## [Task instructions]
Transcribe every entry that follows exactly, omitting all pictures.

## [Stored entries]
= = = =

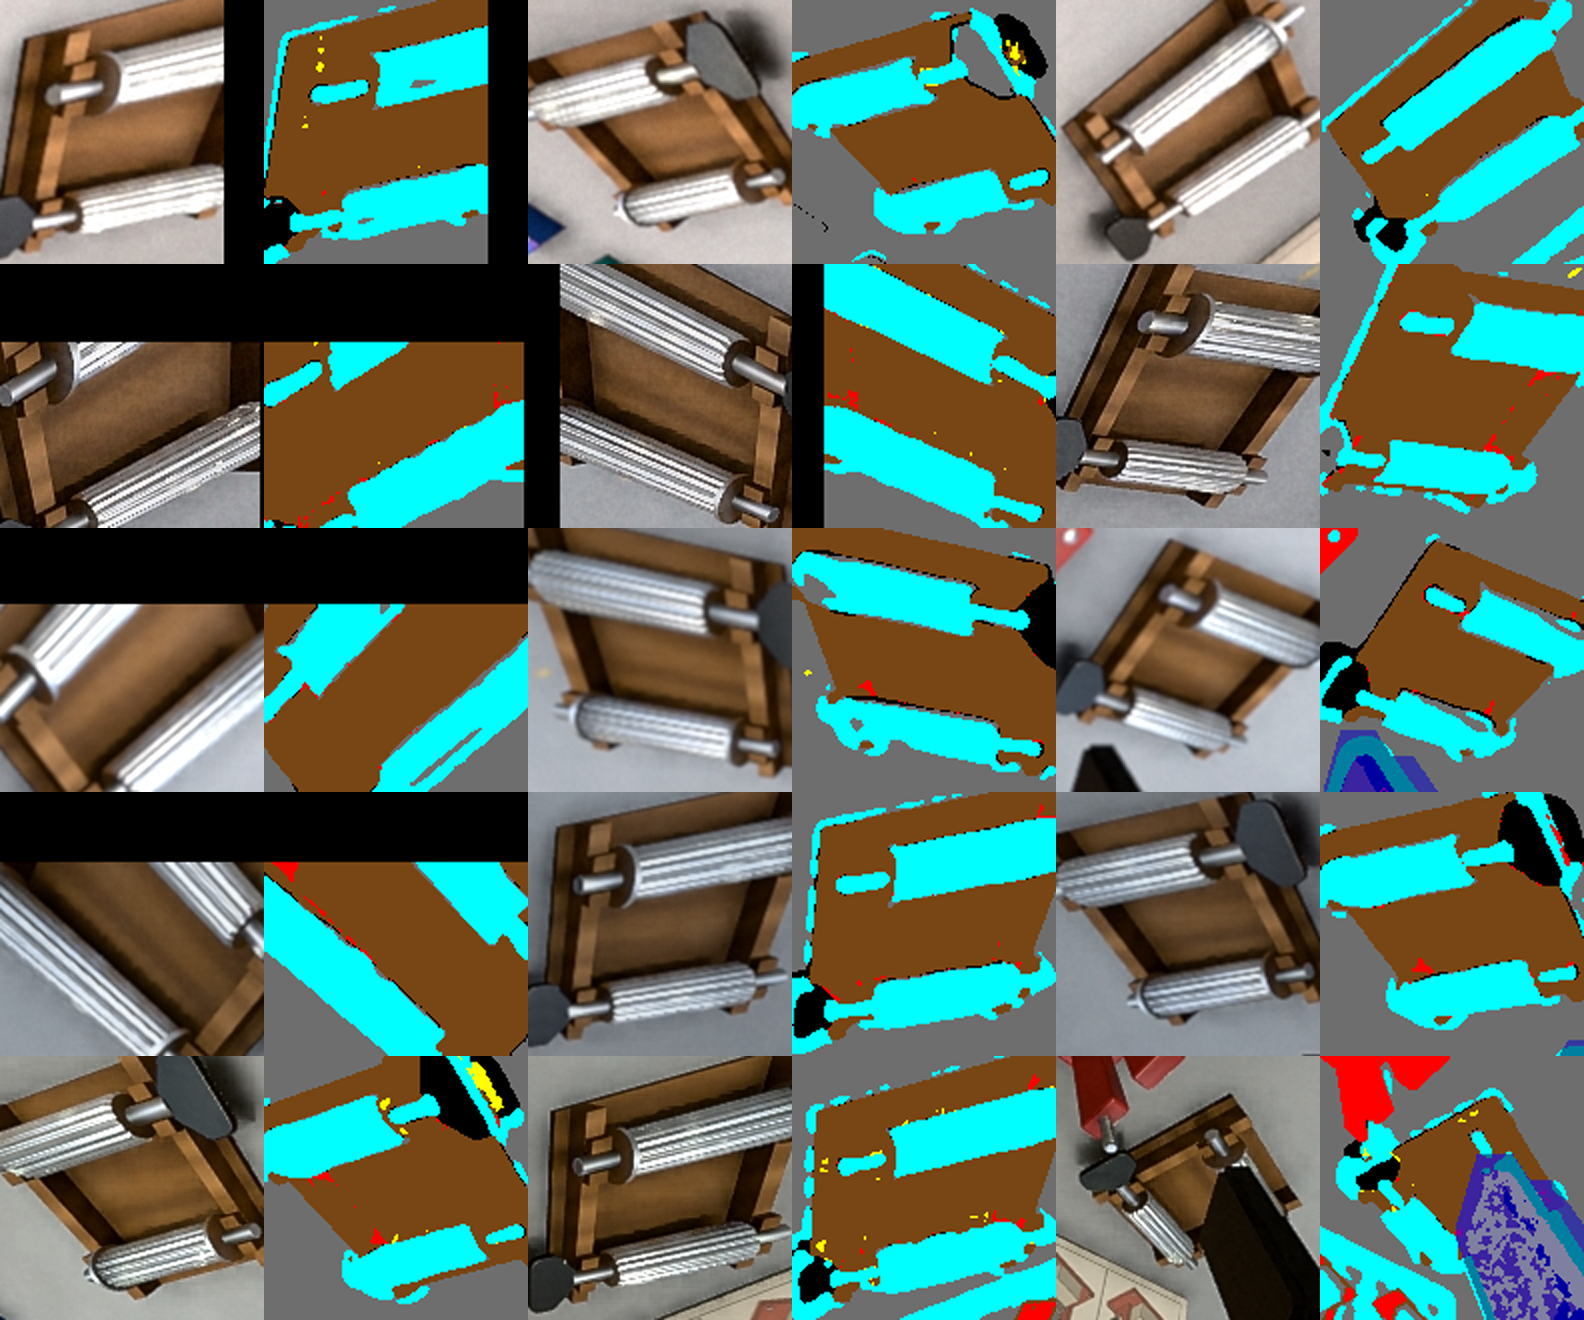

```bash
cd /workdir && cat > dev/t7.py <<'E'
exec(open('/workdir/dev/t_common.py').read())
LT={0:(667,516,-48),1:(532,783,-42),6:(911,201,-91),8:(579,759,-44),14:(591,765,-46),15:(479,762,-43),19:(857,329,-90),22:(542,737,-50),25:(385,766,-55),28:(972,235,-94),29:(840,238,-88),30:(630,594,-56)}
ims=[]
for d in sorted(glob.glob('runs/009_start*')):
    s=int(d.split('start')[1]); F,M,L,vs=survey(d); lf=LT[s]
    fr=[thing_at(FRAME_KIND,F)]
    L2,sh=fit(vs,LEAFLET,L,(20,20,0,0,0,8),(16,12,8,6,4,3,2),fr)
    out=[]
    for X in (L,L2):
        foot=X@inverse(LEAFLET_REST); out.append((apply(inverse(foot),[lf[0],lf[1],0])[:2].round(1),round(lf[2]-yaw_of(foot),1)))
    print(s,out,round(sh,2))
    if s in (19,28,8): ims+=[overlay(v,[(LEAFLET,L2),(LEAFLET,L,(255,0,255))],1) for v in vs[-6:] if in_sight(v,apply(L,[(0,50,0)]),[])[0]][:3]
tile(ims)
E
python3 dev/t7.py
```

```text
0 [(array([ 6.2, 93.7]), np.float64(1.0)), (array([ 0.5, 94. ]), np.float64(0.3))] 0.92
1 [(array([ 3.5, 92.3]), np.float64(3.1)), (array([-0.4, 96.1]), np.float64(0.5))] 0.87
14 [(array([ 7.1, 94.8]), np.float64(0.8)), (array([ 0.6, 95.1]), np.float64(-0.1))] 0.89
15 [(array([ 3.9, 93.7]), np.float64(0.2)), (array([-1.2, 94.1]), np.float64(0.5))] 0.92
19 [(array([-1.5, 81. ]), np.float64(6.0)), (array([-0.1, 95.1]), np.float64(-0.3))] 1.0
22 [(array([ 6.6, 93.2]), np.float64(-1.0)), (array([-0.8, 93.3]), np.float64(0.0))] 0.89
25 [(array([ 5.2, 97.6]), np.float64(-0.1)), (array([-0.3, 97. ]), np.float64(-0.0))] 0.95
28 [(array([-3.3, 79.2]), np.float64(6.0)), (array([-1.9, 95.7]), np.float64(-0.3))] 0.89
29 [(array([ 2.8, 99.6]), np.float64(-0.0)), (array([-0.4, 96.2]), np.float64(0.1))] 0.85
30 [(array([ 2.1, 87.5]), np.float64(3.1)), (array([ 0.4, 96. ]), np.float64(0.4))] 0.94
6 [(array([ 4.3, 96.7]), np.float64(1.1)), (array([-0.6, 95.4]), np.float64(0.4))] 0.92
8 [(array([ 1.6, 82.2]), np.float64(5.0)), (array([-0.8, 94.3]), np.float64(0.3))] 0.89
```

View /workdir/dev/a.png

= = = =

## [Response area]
```bash
cd /workdir && cat > dev/t7.py <<'E'
exec(open('/workdir/dev/t_common.py').read())
LT={0:(667,516,-48),1:(532,783,-42),6:(911,201,-91),8:(579,759,-44),14:(591,765,-46),15:(479,762,-43),19:(857,329,-90),22:(542,737,-50),25:(385,766,-55),28:(972,235,-94),29:(840,238,-88),30:(630,594,-56)}
ims=[]
for d in sorted(glob.glob('runs/009_start*')):
    s=int(d.split('start')[1]); F,M,L,vs=survey(d); lf=LT[s]
    fr=[thing_at(FRAME_KIND,F)]
    L2,sh=fit(vs,LEAFLET,L,(20,20,0,0,0,8),(16,12,8,6,4,3,2),fr)
    out=[]
    for X in (L,L2):
        foot=X@inverse(LEAFLET_REST); out.append((apply(inverse(foot),[lf[0],lf[1],0])[:2].round(1),round(lf[2]-yaw_of(foot),1)))
    print(s,out,round(sh,2))
    if s in (19,28,8): ims+=[overlay(v,[(LEAFLET,L2),(LEAFLET,L,(255,0,255))],1) for v in vs[-6:] if in_sight(v,apply(L,[(0,50,0)]),[])[0]][:3]
tile(ims)
E
python3 dev/t7.py
```

```text
0 [(array([ 6.2, 93.7]), np.float64(1.0)), (array([ 0.5, 94. ]), np.float64(0.3))] 0.92
1 [(array([ 3.5, 92.3]), np.float64(3.1)), (array([-0.4, 96.1]), np.float64(0.5))] 0.87
14 [(array([ 7.1, 94.8]), np.float64(0.8)), (array([ 0.6, 95.1]), np.float64(-0.1))] 0.89
15 [(array([ 3.9, 93.7]), np.float64(0.2)), (array([-1.2, 94.1]), np.float64(0.5))] 0.92
19 [(array([-1.5, 81. ]), np.float64(6.0)), (array([-0.1, 95.1]), np.float64(-0.3))] 1.0
22 [(array([ 6.6, 93.2]), np.float64(-1.0)), (array([-0.8, 93.3]), np.float64(0.0))] 0.89
25 [(array([ 5.2, 97.6]), np.float64(-0.1)), (array([-0.3, 97. ]), np.float64(-0.0))] 0.95
28 [(array([-3.3, 79.2]), np.float64(6.0)), (array([-1.9, 95.7]), np.float64(-0.3))] 0.89
29 [(array([ 2.8, 99.6]), np.float64(-0.0)), (array([-0.4, 96.2]), np.float64(0.1))] 0.85
30 [(array([ 2.1, 87.5]), np.float64(3.1)), (array([ 0.4, 96. ]), np.float64(0.4))] 0.94
6 [(array([ 4.3, 96.7]), np.float64(1.1)), (array([-0.6, 95.4]), np.float64(0.4))] 0.92
8 [(array([ 1.6, 82.2]), np.float64(5.0)), (array([-0.8, 94.3]), np.float64(0.3))] 0.89
```

View /workdir/dev/a.png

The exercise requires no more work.